Cela ne sera toutefois que partie remise, les politiques préparant le terrain pour une grande réforme fiscale après les élections. L’objectif premier serait de réduire la lourde taxation du travail. À titre de comparaison, le taux marginal d’imposition (50% + additionnels communaux) est d’application à partir d’environ 37 500 euros chez nous alors qu’en France, il faut gagner 150 000 euros pour atteindre le taux marginal d’imposition de 45%. Afin de compenser cet allégement de la fiscalité sur le travail, le futur gouvernement devrait tailler dans les dépenses et sans doute, également augmenter la fiscalité patrimoniale.

La problématique de l’exonération du compte d’épargne pourrait ainsi revenir sur la table de négociation des futures coalitions fédérale et régionale. La taxe sur les opérations boursières pourrait également être refondue, d’aucuns souhaitant élargir son champ d’application tout en réduisant le taux d’imposition (ainsi la taxe de 1% sur les SICAV de capitalisation est jugée trop élevée). On pourrait aussi relever le plafond de cette taxe ou tout simplement la déplafonner.

Taxation des plus-values Il se murmure également que le verrou de la taxation des plus-values sur valeurs mobilières (obligations, actions, etc.) pourrait sauter. Dans un contexte d’austérité budgétaire, de consensus sur la trop forte taxation du travail et après le relèvement du précompte mobilier sur les intérêts de 15% à 25% en deux ans, cette exonération est en effet de moins en moins soutenue. Rappelons que les partis étaient déjà proches d’un accord sur la question en 2007 mais la crise et la chute des Bourses les années suivantes avaient relégué le dossier aux oubliettes.

Les modalités d’une taxation des plus-values mobilières restent par contre encore extrêmement floues, notamment en ce qui concerne le type de plus-values taxées (toutes les plus-values ou uniquement les plus-values à court terme), ainsi que les modalités relatives à la déduction des moins-values. Un mauvais calibrage pourrait avoir des effets pervers comme le fait d’inciter les investisseurs à conserver trop longtemps leurs titres uniquement pour échapper à la taxation.
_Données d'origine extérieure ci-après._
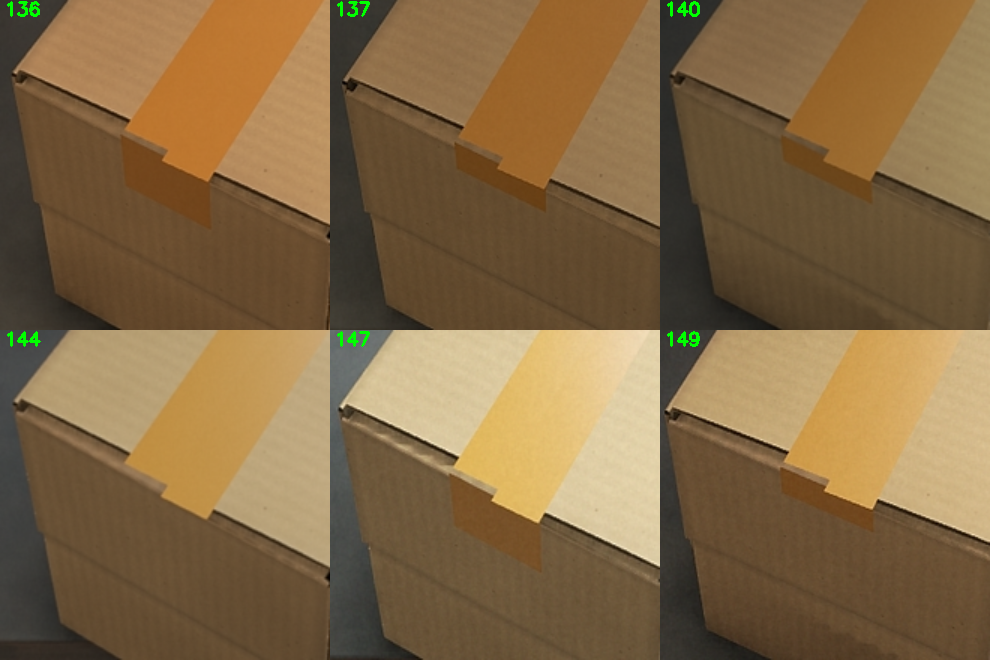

Loyers réels Dans l’optique d’une refonte de la fiscalité des revenus du patrimoine, le dossier de la taxation des loyers réels devrait inévitablement revenir sur la table des négociations. En effet, la Belgique a été priée par la Commission européenne de mettre un terme à la discrimination qui existe dans notre législation entre la taxation des revenus immobiliers belges et étrangers. Notre Code des impôts sur les revenus privilégie les biens mis en location en Belgique (taxation sur le revenu cadastral) par rapport à ceux situés à l’étranger (taxation des loyers réels), ce qui constitue une atteinte au principe de libre circulation des capitaux.

Les raisons qui pourraient conduire le prochain gouvernement à taxer les loyers réels ne manquent pas, il est vrai. À commencer par la faible représentativité du revenu cadastral, la dernière péréquation remontant à 1979-80. Par ailleurs, la taxation avantageuse des revenus immobiliers incite davantage d’épargnants à opter pour ce type de placements au risque de doper artificiellement les prix de l’immobilier. Les crises immobilières successives aux États-Unis, en Espagne, en Irlande ou aux Pays-Bas ont également démontré que l’immobilier résidentiel n’est pas un placement à toute épreuve. Le risque est d’autant plus grand en Belgique en raison de la régionalisation en 2014 des avantages fiscaux liés à l’immobilier (dont la suppression a précipité la chute des prix aux Pays-Bas) ainsi qu’une probable remontée des taux dans les années à venir, ce qui pèserait sur la capacité d’emprunt des candidat-acheteurs.

La fiscalité mauvaise conseillère Globalement, les récentes et futures modifications de la fiscalité patrimoniale démontrent que l’investisseur ne doit pas gérer ses placements en fonction de la fiscalité mais bien de son profil de risques et de ses besoins. Il y a ainsi fort à parier pour que les conditions de l’emprunt populaire s’avèrent fort peu intéressantes malgré le précompte réduit.